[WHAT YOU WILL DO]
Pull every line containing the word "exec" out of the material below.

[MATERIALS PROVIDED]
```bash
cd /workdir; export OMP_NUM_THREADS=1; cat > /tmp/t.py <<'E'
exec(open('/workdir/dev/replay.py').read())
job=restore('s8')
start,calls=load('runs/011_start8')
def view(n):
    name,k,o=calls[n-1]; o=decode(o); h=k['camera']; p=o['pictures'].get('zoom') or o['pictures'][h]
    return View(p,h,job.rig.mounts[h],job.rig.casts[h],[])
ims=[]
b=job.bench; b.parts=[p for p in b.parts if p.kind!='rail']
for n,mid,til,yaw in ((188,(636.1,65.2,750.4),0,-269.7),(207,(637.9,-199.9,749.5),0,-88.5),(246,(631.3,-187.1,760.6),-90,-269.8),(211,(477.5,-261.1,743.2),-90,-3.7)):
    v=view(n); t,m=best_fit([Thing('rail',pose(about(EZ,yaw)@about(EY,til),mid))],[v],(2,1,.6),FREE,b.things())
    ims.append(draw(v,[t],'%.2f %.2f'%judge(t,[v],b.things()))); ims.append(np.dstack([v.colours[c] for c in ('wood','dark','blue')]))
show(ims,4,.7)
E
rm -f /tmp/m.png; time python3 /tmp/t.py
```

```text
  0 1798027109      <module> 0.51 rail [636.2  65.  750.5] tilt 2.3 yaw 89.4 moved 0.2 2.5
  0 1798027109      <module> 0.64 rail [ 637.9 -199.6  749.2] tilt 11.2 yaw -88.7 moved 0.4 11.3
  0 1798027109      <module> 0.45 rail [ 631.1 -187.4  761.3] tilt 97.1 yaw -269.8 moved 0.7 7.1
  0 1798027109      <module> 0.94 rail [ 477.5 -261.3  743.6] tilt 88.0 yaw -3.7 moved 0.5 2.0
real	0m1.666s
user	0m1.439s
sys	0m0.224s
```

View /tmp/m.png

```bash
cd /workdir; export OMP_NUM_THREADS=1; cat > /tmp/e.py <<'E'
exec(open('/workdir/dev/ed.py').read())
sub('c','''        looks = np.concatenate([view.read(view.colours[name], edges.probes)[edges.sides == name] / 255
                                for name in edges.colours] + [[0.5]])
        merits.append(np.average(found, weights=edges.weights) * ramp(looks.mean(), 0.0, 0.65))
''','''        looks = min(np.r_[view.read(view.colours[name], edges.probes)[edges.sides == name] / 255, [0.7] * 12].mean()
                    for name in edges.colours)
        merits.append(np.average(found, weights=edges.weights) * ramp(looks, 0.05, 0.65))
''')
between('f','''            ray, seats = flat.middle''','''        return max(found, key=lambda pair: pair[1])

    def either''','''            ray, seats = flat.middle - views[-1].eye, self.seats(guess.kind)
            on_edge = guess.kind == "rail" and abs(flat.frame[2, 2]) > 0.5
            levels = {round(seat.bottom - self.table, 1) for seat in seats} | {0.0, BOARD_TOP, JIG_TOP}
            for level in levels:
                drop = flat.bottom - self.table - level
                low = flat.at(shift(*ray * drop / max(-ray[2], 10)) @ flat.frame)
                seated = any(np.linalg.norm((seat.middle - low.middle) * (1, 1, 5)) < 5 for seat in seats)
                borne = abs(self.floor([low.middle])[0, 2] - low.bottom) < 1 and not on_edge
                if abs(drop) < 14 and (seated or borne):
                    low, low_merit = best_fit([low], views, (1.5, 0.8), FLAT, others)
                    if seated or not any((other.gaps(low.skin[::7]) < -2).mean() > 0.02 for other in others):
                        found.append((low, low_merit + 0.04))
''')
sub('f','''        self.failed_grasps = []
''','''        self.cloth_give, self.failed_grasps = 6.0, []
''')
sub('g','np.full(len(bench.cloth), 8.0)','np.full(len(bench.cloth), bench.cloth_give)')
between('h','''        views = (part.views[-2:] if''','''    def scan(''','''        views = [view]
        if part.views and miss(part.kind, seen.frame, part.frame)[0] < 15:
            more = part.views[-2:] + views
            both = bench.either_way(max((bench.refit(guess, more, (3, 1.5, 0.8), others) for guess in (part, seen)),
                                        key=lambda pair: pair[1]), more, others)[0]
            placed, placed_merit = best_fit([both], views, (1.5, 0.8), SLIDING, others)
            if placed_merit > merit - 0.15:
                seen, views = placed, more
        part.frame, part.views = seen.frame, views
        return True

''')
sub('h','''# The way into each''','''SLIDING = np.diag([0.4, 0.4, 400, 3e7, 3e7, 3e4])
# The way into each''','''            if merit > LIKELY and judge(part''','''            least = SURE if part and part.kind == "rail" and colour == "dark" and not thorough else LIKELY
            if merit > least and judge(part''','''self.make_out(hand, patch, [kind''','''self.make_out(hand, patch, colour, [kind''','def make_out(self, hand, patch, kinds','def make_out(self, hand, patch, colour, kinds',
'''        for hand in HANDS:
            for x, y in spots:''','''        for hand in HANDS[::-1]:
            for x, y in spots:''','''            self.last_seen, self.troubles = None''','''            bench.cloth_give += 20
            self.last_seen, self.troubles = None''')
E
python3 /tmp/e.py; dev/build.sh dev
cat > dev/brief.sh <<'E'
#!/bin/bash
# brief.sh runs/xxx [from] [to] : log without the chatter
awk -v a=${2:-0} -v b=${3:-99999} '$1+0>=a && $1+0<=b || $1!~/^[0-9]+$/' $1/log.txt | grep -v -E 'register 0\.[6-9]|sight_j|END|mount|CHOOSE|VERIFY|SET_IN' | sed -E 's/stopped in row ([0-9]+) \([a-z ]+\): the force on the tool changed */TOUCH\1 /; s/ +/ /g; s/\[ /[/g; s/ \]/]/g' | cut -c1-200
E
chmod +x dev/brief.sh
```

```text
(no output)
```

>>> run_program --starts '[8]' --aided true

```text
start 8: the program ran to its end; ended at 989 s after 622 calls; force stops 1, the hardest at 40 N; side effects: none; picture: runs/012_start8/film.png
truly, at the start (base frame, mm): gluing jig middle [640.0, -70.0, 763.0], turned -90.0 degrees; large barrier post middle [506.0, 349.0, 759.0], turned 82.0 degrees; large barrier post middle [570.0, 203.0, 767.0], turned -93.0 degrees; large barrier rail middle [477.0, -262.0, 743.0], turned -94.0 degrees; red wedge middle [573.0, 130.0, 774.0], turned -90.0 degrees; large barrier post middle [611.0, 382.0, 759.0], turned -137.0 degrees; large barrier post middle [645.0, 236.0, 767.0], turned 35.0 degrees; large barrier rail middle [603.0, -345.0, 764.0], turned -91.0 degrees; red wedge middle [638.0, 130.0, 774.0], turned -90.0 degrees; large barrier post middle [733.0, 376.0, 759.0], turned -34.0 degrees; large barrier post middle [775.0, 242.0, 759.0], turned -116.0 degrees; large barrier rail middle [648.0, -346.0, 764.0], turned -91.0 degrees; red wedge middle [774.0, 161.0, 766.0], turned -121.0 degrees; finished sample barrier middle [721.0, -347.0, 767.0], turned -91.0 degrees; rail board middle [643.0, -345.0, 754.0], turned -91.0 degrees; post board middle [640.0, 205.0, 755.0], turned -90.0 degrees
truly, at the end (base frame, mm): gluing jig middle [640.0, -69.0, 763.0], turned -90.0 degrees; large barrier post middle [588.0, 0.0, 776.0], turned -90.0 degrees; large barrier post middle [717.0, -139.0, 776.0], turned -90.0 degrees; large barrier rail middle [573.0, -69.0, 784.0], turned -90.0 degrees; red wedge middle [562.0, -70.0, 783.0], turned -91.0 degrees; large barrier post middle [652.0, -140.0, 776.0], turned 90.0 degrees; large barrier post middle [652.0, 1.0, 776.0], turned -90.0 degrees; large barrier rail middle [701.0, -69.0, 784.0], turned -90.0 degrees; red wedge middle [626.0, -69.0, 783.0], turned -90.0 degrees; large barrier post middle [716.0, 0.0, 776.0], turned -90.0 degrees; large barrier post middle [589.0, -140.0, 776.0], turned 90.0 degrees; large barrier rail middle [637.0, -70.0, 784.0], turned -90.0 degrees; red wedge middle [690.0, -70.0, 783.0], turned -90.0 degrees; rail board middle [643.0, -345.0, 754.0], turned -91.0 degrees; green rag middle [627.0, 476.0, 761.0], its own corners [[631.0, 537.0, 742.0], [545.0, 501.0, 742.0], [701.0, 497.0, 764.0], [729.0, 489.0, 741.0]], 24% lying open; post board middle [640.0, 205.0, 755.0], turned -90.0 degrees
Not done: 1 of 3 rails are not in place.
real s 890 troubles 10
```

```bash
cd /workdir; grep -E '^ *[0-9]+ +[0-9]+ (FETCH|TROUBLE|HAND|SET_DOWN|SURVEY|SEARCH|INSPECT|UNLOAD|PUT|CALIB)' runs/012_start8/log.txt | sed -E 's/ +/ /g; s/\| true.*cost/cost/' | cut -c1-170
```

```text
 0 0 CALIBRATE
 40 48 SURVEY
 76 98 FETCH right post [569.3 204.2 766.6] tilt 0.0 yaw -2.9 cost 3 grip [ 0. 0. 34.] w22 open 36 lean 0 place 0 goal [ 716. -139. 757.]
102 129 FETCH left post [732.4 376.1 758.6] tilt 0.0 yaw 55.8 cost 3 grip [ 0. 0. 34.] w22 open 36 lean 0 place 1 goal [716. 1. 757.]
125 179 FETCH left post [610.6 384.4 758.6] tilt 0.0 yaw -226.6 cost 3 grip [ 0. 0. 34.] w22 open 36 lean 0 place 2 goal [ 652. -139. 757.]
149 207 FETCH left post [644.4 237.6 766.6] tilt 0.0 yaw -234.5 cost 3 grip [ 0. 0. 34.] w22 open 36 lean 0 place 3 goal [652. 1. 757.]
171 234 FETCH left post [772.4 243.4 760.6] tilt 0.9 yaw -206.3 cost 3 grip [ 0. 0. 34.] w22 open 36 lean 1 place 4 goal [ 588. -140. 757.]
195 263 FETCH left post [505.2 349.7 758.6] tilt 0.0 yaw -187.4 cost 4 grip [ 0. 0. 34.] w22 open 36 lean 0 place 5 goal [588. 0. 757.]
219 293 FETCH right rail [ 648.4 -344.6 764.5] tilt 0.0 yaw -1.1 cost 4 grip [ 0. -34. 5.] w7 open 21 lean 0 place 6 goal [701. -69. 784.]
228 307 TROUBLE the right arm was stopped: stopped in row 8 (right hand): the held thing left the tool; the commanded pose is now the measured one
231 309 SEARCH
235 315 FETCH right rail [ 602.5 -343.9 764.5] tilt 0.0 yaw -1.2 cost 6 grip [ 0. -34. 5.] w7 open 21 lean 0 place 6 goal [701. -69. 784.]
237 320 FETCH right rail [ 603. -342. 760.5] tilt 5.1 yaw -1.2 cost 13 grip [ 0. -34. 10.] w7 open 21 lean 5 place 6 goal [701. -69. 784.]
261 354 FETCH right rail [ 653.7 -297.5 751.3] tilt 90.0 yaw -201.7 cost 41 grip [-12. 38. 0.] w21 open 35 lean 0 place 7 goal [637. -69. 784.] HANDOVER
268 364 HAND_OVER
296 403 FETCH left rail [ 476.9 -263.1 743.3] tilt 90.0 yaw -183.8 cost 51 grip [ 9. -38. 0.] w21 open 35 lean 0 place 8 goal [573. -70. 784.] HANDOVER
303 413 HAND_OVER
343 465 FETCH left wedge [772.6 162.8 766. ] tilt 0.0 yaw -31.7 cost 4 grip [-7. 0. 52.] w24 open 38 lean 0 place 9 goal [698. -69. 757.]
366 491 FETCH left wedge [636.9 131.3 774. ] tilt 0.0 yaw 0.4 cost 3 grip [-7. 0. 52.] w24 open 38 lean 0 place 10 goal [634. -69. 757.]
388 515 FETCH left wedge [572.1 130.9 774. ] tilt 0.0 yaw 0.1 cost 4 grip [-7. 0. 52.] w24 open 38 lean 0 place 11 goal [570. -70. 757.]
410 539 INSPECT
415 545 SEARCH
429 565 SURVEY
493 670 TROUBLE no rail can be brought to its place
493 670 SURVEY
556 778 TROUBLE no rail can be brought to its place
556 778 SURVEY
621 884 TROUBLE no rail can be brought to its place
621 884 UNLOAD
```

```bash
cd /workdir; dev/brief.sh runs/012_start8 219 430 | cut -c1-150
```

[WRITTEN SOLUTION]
exec(open('/workdir/dev/replay.py').read())
exec(open('/workdir/dev/ed.py').read())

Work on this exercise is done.